Saturday, April 23, 2011

The Cassandra complex

I hate being right all the time.  If you ride city streets for long enough you get a fatal sense of predestination, where you anticipate the worst occuring yet feel helpless to prevent it.  Riding to work in yet another grey, rainy morning of this dreary April, I watched a car blithely rolling into the intersection a few dozen yards in front of me.  I knew he was looking to make a left turn, since he angled the front end of his car in my path and I could only see the back of his head as he peered intently to his right, looking for an opening to fit into.  As I slowed down considerably, I could see a steady stream of cars in the oncoming lane, giving him no quarter; I also knew that the light a couple of blocks behind me had probably changed from red to green by now, loosing traffic that would soon be upon me.  Upon us.

He was halfway into the intersection, blocking my way, but I couldn't swing around him because I knew he might accelerate at any time.  I was trapped.  I knew this would happen.  And I knew there wasn't a goddamned thing I could do about it.

So I slowed to a stop, standing on my pedals about ten feet from him, from his car in my path, from the back of his head which never turned to me.  Until I barked, "WHAT are you DOING, MAN?!"  I must have sounded like I was yelling at him from his back seat, because I saw his face then - finally - as he snapped his head around, showing me his eyes opened wide like a startled cat.  The worst was what happened next, though: he raised his hand from his steering wheel and waved me on, in magnanimity.  I took personal offense and held my trackstand and wagged my head, urging him to complete his turn or get out of my way.  Which he did, after a few more absurd seconds of us screaming at each other in the falling rain, finally reversing his car back behind the crosswalk.  I thanked him loudly in a sarcastic voice two notches above propriety, and rode on my way.
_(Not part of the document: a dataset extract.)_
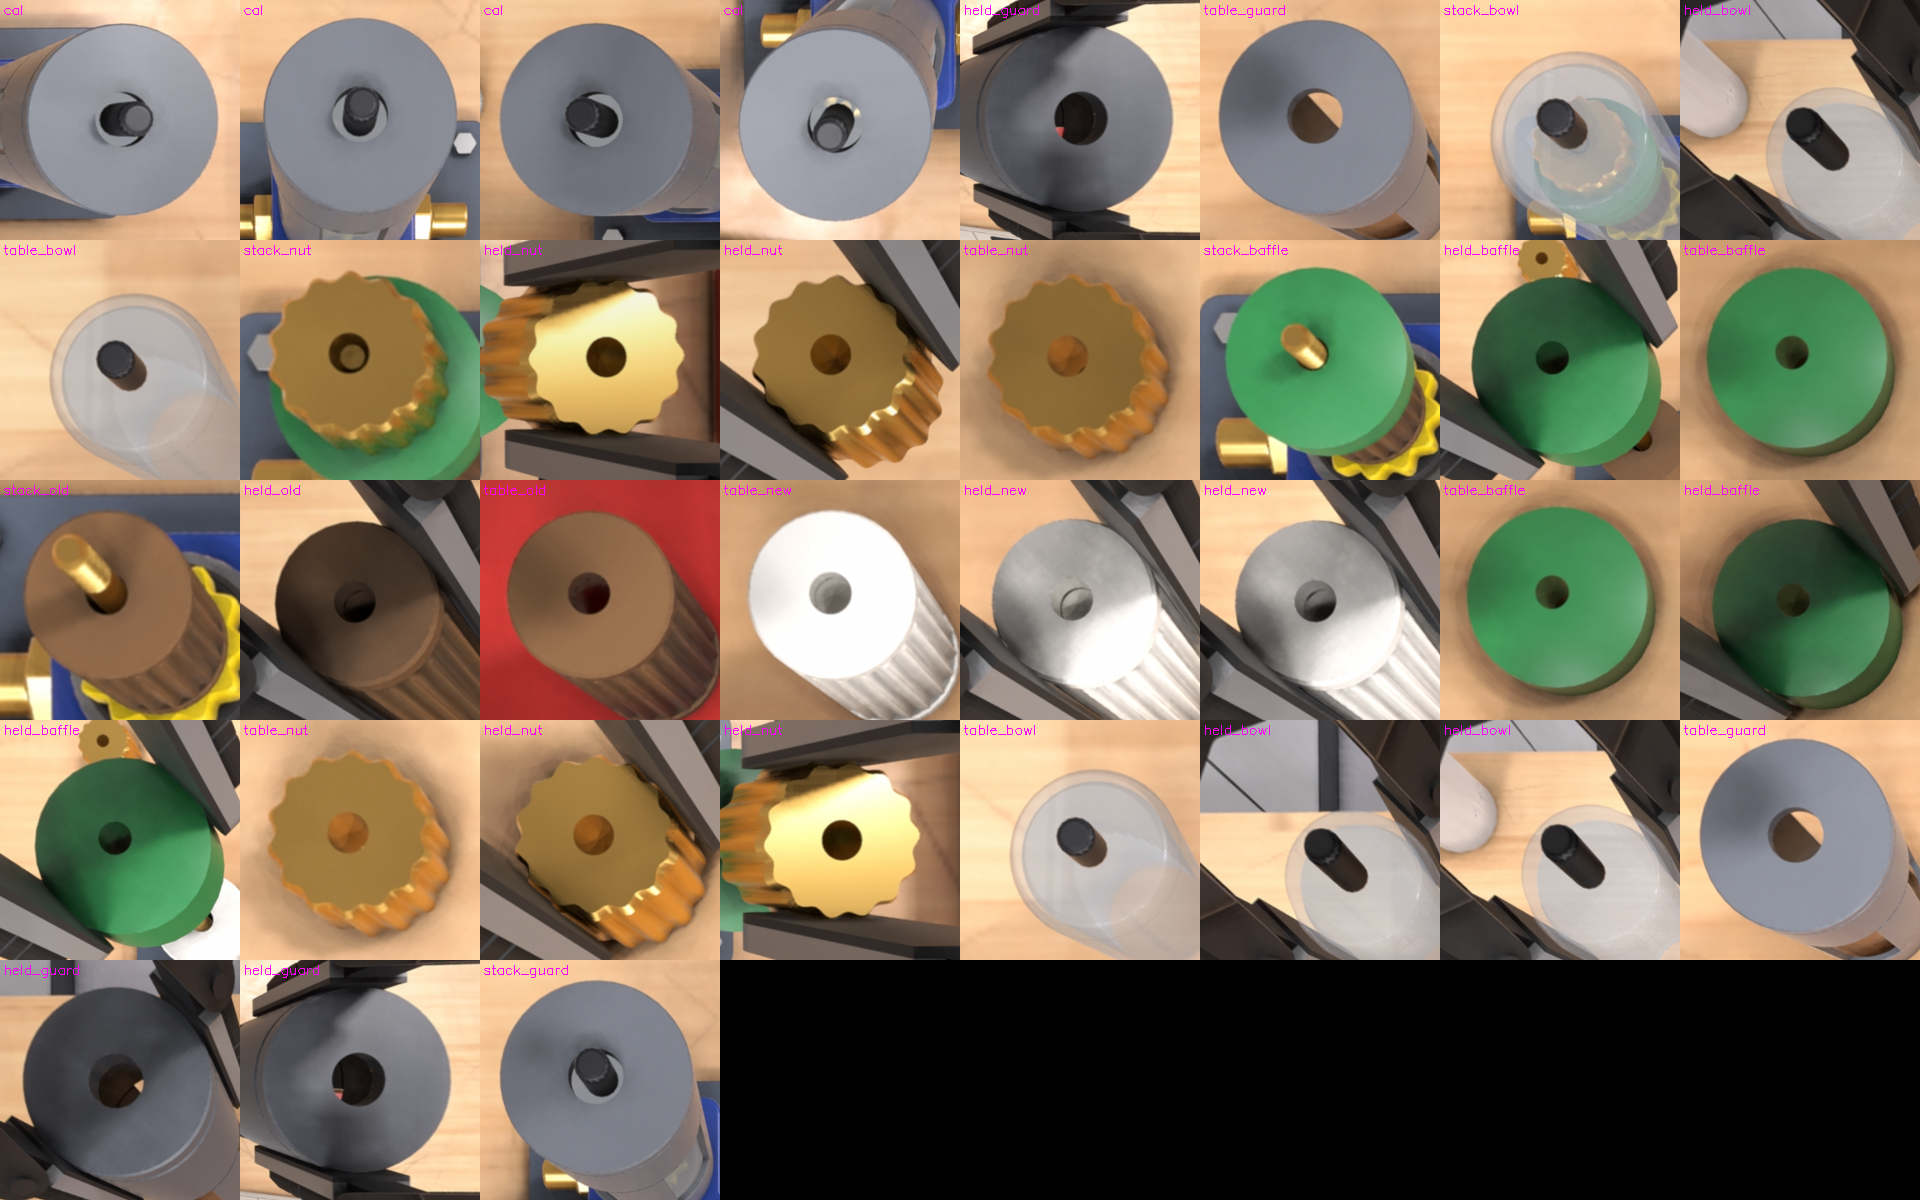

As I made my way to work, I seriously considered becoming one of those militant commuters, who mount a nightclub's worth of strobe lights to their handlebars and sport day-glo safety vests in the daytime, but then I realized that the problem wasn't just that he didn't see me.  No, the problem was that he didn't look for me.  I'm sure he probably looked to see if there were any cars coming towards him when he pulled out into the street, but he didn't look for any cyclists in the road.  He didn't see me coming right at him.  All the flashing lights in the world wouldn't matter if I'm permanently in the driver's blind spot.



So what do we do as cyclists?  How can we make them see the dancing bear?  The short answer is, we can't.  But we can anticipate that they won't see us, and hopefully avoid the worst case scenario even as it looms up before us.  And we can pray that they may someday start to look.